Credit to Julie Freedman Smith and Gail Bell, authors of this excellent advice, as written for the Calgary Herald. Julie and Gail are writers, parenting coaches, and founders of Parenting Power.


No matter how you’ve been affected by the Alberta flood, if you’ve got kids, they’ve been affected too. Here are five quick tips to consider as we all move forward during this overwhelming and unbelievable time:

1. Kids (and adults) like it when things stay the same and are predictable. Do what you can to keep things consistent. Even if you aren’t in your home or in charge of your schedule right now, you can talk about what you do know:

  • We are safe.
  • We have people who love us.
  • We will work together to make the best of this.

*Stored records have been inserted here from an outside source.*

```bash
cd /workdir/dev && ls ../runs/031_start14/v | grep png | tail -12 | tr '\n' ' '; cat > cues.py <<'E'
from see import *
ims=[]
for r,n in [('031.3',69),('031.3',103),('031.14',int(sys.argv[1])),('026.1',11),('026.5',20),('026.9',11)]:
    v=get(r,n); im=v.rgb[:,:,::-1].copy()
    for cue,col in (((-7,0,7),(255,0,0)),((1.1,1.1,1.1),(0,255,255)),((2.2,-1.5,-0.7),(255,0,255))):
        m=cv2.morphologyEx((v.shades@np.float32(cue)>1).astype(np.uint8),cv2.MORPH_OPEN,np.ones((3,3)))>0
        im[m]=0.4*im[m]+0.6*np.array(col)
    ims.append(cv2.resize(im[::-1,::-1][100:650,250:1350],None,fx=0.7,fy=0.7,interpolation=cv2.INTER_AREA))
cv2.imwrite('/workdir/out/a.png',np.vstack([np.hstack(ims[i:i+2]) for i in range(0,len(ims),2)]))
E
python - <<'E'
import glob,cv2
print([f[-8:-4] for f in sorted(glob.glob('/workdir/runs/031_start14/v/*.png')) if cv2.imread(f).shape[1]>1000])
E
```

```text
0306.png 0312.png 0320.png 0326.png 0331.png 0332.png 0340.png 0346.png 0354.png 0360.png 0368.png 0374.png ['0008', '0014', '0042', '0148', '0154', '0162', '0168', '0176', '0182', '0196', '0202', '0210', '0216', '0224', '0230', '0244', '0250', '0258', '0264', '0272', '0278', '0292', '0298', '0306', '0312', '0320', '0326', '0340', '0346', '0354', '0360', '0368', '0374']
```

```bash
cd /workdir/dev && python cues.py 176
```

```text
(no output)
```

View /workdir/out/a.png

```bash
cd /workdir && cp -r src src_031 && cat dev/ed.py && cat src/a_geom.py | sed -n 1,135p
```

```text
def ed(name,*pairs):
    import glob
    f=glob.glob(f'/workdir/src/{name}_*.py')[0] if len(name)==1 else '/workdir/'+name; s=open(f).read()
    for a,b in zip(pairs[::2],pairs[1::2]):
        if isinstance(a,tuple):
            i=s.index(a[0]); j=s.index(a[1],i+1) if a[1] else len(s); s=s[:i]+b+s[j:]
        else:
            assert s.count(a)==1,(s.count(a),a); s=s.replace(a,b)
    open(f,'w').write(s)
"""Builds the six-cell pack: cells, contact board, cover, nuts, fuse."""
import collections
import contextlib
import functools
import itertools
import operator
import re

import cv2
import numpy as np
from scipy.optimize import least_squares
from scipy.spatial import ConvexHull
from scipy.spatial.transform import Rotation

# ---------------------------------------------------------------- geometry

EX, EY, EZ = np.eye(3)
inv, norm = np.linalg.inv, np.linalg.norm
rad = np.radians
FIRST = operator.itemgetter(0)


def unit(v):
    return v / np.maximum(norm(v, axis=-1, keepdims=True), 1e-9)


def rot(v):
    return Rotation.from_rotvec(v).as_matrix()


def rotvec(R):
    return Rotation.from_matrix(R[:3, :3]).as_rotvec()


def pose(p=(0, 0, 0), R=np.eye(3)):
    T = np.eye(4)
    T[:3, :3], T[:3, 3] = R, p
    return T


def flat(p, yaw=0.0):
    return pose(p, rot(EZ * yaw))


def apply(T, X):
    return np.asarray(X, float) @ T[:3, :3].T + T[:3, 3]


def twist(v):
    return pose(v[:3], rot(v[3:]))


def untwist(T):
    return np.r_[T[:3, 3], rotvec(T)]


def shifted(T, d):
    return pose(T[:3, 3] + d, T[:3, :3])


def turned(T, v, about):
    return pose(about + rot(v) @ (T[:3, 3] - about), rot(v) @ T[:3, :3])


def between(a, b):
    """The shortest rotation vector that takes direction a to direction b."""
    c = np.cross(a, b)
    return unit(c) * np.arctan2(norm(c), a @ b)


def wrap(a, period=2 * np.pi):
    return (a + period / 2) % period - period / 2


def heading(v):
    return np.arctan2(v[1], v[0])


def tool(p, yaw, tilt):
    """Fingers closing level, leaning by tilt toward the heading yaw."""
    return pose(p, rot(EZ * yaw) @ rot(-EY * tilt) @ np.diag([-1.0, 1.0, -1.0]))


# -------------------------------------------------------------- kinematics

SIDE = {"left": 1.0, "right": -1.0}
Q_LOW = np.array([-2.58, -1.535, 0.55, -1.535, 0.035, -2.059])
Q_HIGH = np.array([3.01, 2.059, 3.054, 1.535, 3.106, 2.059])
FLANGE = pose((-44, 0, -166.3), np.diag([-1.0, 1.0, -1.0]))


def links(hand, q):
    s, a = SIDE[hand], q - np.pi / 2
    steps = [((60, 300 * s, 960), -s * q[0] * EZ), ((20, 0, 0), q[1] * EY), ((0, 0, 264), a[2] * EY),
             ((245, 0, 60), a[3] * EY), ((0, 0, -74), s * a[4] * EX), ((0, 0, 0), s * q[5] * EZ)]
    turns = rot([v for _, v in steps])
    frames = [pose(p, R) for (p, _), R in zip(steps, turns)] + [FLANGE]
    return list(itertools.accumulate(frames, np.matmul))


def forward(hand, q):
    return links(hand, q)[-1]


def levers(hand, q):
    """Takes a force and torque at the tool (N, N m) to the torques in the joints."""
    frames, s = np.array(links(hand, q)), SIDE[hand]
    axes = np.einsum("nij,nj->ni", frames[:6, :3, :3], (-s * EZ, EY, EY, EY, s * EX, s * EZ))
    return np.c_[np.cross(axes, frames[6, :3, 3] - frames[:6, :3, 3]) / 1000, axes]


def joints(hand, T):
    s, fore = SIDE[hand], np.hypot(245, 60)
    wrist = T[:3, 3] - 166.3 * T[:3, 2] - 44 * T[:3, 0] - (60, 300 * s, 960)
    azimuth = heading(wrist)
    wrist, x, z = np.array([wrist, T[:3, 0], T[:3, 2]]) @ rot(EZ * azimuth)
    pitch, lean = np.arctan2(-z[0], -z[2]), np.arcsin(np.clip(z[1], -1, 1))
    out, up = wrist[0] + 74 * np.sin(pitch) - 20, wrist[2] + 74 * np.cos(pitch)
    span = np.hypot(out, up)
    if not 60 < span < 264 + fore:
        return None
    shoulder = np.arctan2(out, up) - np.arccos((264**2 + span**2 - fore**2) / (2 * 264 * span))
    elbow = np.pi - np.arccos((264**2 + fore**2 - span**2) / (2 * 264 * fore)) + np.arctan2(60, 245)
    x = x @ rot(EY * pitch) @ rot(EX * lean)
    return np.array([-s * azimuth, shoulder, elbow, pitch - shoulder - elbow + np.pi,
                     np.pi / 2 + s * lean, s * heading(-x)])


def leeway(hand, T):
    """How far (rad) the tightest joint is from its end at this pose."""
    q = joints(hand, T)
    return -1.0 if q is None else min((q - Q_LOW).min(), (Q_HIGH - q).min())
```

2. Our adult experiences define our level of fear and worry. Don’t assume that you know what they are thinking. When sharing news with kids, use facts and keep them age specific. Start by asking what they already know. That way, you can clarify mistakes and edit how much information you give them.

3. The pictures coming out of this situation are awe-inspiring. Be aware of how much you are talking about “how awful” this is. Kids may build on that fear. Remind them there are lots of people working to help the situation and that in time, it will be better.

4. Share your feelings and support those of your children. This is a scary time and we are feeling a bit worried. It’s easy to be scared but we want you to know we are a team and we know that we can discuss our concerns and figure out a plan to help. Let’s also be thankful for what we have. If you are scared or worried, you can always talk to us about how you’re feeling. We’ll help you know how things will work out okay. It’s not your job to protect us or keep us happy.

Talking about fears, “what-ifs” and worst-cases can be good because it gets those ideas out of heads and onto paper. From there, you and your kids can work together to make plans for those eventualities or rule them out completely.

5. Don’t worry about making or keeping everyone happy. Exhaustion, fear, sadness and many other emotions will be running high. The best way through an emotion is out the other side, so rather than denying the emotion, acknowledge it: You seem scared. Cry out your feelings and that feeling will pass. Do you want to draw a picture about this?

At Arete, we echo Julie and Gail’s closing sentence: Our prayers and thoughts are with everyone. Be well.